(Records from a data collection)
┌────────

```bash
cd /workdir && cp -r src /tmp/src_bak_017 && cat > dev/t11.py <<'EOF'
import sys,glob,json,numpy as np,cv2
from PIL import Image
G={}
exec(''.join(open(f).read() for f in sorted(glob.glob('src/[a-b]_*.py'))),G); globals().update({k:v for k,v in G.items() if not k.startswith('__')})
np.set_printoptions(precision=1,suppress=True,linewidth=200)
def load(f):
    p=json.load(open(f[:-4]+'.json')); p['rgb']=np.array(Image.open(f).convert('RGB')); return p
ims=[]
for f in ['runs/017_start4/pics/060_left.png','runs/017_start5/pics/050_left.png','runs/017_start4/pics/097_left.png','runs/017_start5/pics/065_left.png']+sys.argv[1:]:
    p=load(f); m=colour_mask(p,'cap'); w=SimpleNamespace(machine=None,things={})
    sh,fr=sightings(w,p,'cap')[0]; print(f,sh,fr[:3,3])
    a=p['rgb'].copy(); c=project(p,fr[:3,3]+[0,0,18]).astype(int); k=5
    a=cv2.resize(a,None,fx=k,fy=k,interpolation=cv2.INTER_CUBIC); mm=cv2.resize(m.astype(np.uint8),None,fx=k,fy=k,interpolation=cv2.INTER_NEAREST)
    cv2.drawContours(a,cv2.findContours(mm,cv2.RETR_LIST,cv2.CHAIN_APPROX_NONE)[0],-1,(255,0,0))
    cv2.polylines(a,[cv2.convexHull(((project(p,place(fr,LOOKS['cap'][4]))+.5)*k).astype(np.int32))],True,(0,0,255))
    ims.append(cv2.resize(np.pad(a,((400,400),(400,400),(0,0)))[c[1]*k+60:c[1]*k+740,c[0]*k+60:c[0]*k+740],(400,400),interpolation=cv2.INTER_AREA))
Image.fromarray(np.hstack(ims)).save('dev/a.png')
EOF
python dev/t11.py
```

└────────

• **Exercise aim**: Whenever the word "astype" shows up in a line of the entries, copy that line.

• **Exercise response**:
    a=p['rgb'].copy(); c=project(p,fr[:3,3]+[0,0,18]).astype(int); k=5
    a=cv2.resize(a,None,fx=k,fy=k,interpolation=cv2.INTER_CUBIC); mm=cv2.resize(m.astype(np.uint8),None,fx=k,fy=k,interpolation=cv2.INTER_NEAREST)
    cv2.polylines(a,[cv2.convexHull(((project(p,place(fr,LOOKS['cap'][4]))+.5)*k).astype(np.int32))],True,(0,0,255))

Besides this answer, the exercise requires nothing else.